Éditorial
Par Michel Lobé Etamé
Les élections présidentielles d’octobre 2018 ont éclipsé les problèmes majeurs du Cameroun qui sont la dette intérieure et l’explosion du déficit de la balance commerciale du pays. Une fois encore, le Cameroun a fait preuve d’un illogisme dont les conséquences seront fâcheuses à long terme pour son économie. Les décideurs ont attaché la charrue avant les bœufs avec la prolifération des supermarchés dont les importations de produits manufacturés ont fait exploser la balance commerciale.
A la lecture du dernier rapport de l’Institut National des Statistiques (INS), le déficit de la balance commerciale du Cameroun se chiffrait au premier semestre 2018 à près de 1000 milliards FCFA. Ce chiffre est vertigineux. Il ne peut laisser indifférent.

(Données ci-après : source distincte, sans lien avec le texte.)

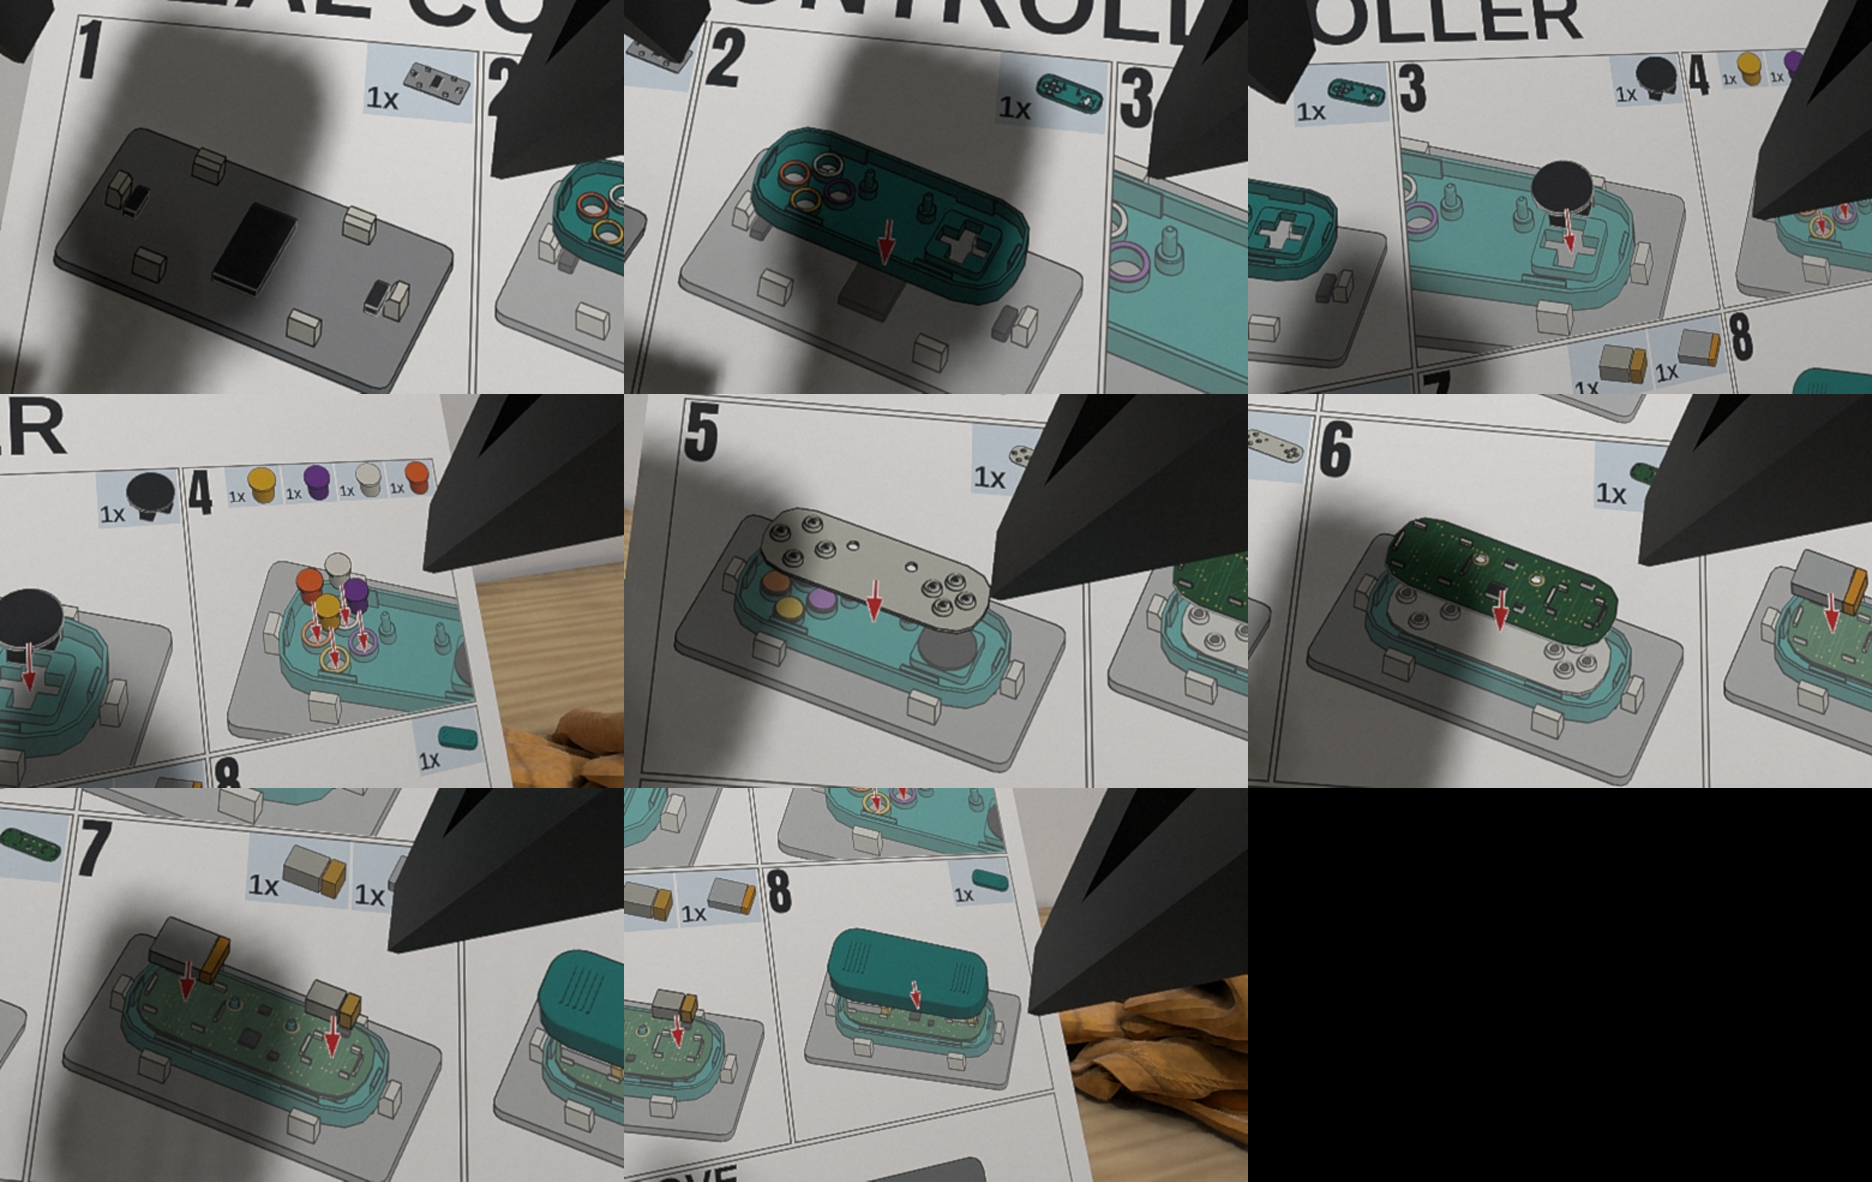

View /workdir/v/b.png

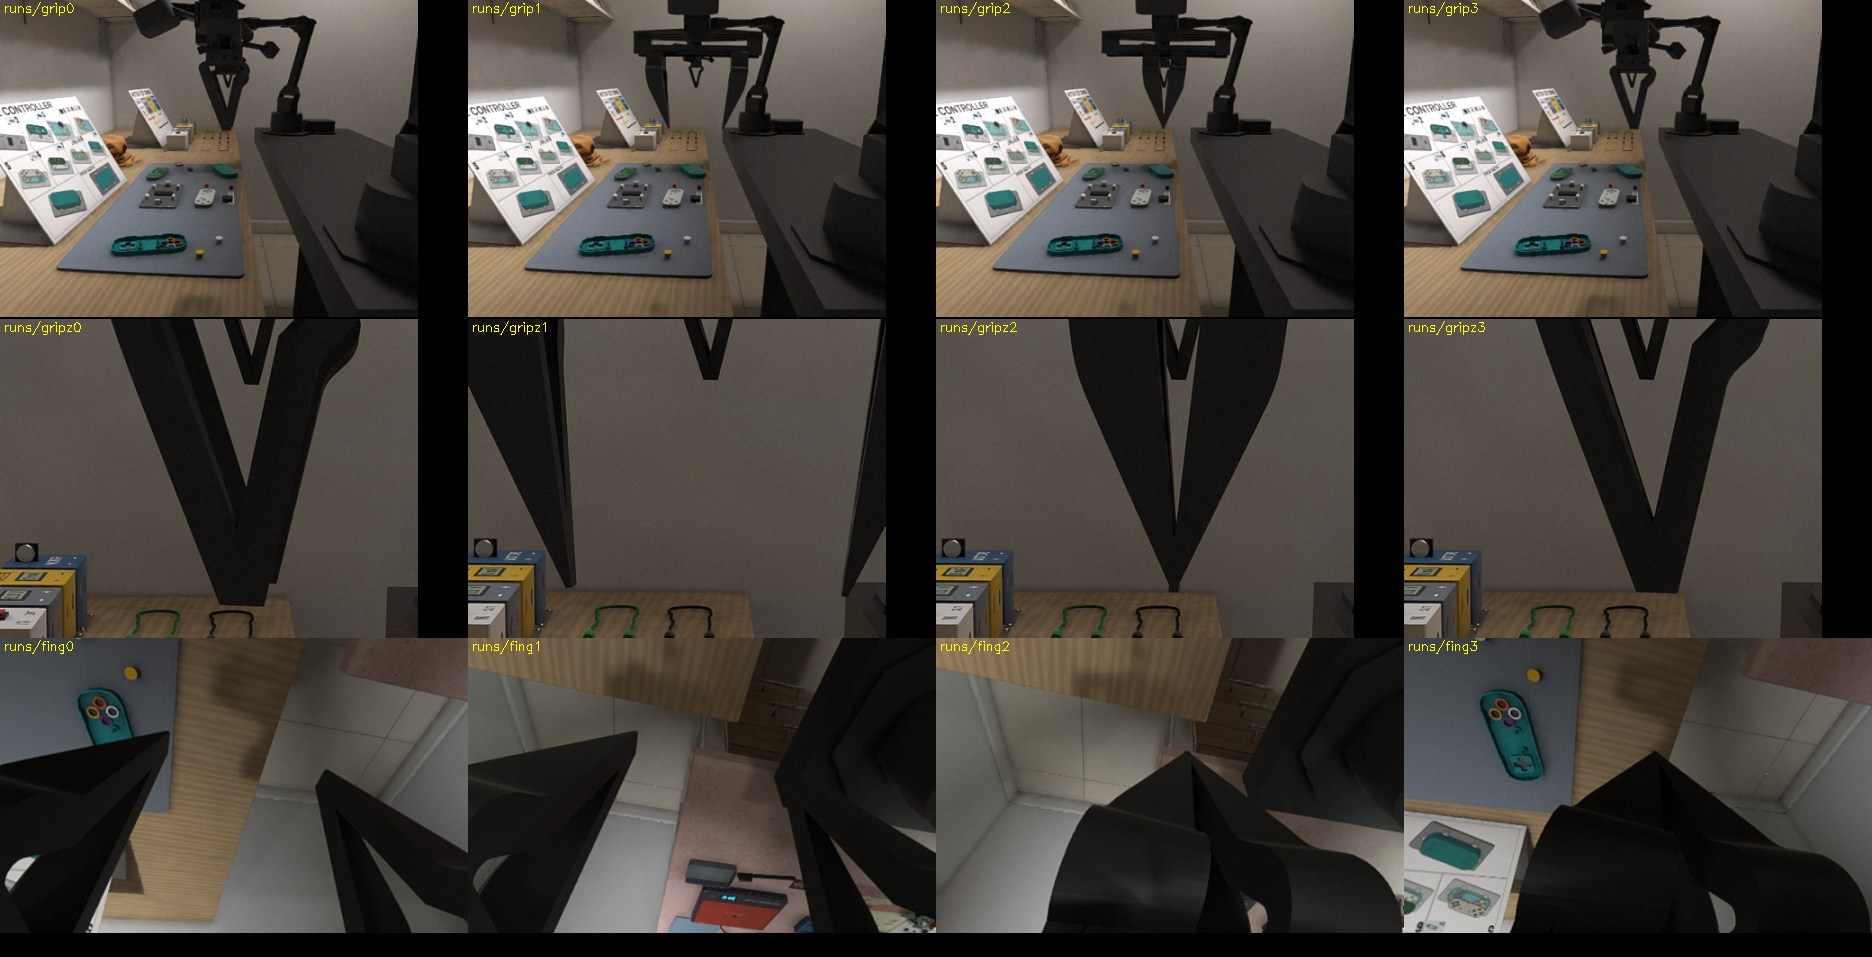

Sommes-nous frappés par la fatalité ou la cécité volontaire ? La gestion d’un pays exige une éthique et une rigueur à toutes les épreuves. Or au cours de la dernière campagne présidentielle, aucun candidat n’a évoqué le déficit colossal de cette balance commerciale qui est l’une des causes majeures d’une production industrielle atone. Aucun candidat n’a évoqué la dette du pays qui plombe les investissements et qui s’élève à 6 527 milliards de FCFA.
La dette et l’énorme déficit de la balance commerciale du Cameroun nourrissent un certain nombre de questionnements et d’inquiétude. Comment va-t-on financer le projet actuel du budget estimé à 4850,5 milliards de FCA ? Fera-t-on encore appel aux emprunts qui minent déjà les projets en cours ?
Pouvons-nous continuellement vivre des importations ? Aucune théorie économique ne saurait cautionner nos errements de gestion qui se moquent des lois de l’équilibre des relations commerciales.
Typologie des obstacles qui plombent la balance commerciale
Il ne serait pas exagéré de qualifier d’importations sauvages les produits manufacturés vendus au Cameroun. Nous sommes par conséquent consommateurs de tout. Nos supermarchés regorgent de tous les produits à faire pâlir le consommateur européen. Ces importations proviennent des « partenaires » traditionnels : Union européenne, Chine, USA, etc. Et selon le dernier rapport de l’INS, les produits sur le marché local ont atteint plus de 20,8% en valeur et plus de 27,2% en quantité.
Au cours de la même période, souligne l’INS, les exportations du Cameroun vers les marchés étrangers ont chuté de 16,8% en valeur et de 24,7% en quantité. Sans avoir à détailler la nature exacte des produits d’exportation qui n’ont aucune valeur ajoutée, l’émotion nous conduits à nous interroger sur nos politiques de production et de création de richesse. Le constat est fatal. Nos étals sont bondés de marchandises que nous pouvons produire localement. Ce n’est donc pas une surprise que notre déficit commercial se creuse de manière exponentielle sans aucune vigilance des autorités.
La prolifération des supermarchés mal maitrisée est à l’origine de l’explosion de la balance commerciale du Cameroun. Ces marchés modernes qui font la fierté des « illuminés » importent plus de 98% des marchandises exposées. Les produits locaux sont pénalisés et ne peuvent concurrencer les produits à bas prix « made in Chine » ou ailleurs. C’est la mort programmée des petites industries locales et traditionnelles.
Le marché camerounais ne peut résister longtemps aux importations de produits manufacturés qui tuent les productions locales industrielles et agricoles. Les conséquences sont fâcheuses. Le chômage touche de milliers de jeunes diplômés dont les qualifications ne correspondent pas au marché du travail. La criminalité en ville est en forte croissance. La désertification des campagnes pénalise la production les cultures vivrières. La délinquance, l’absence de perspectives d’avenir créent un climat d’insécurité propice à une explosion sociale. Les créateurs de richesse sont confrontés à un système bancaire traditionnellement verrouillé.
Le Cameroun ne peut longtemps occulter la réalité économique et sociologique qui condamne le pays à une mort programmée. Le fossé qui sépare les riches et les pauvres ne fait que s’élargir.
Est-il encore possible de sauver les meubles ? Tout dépendra de la détermination du nouveau gouvernement.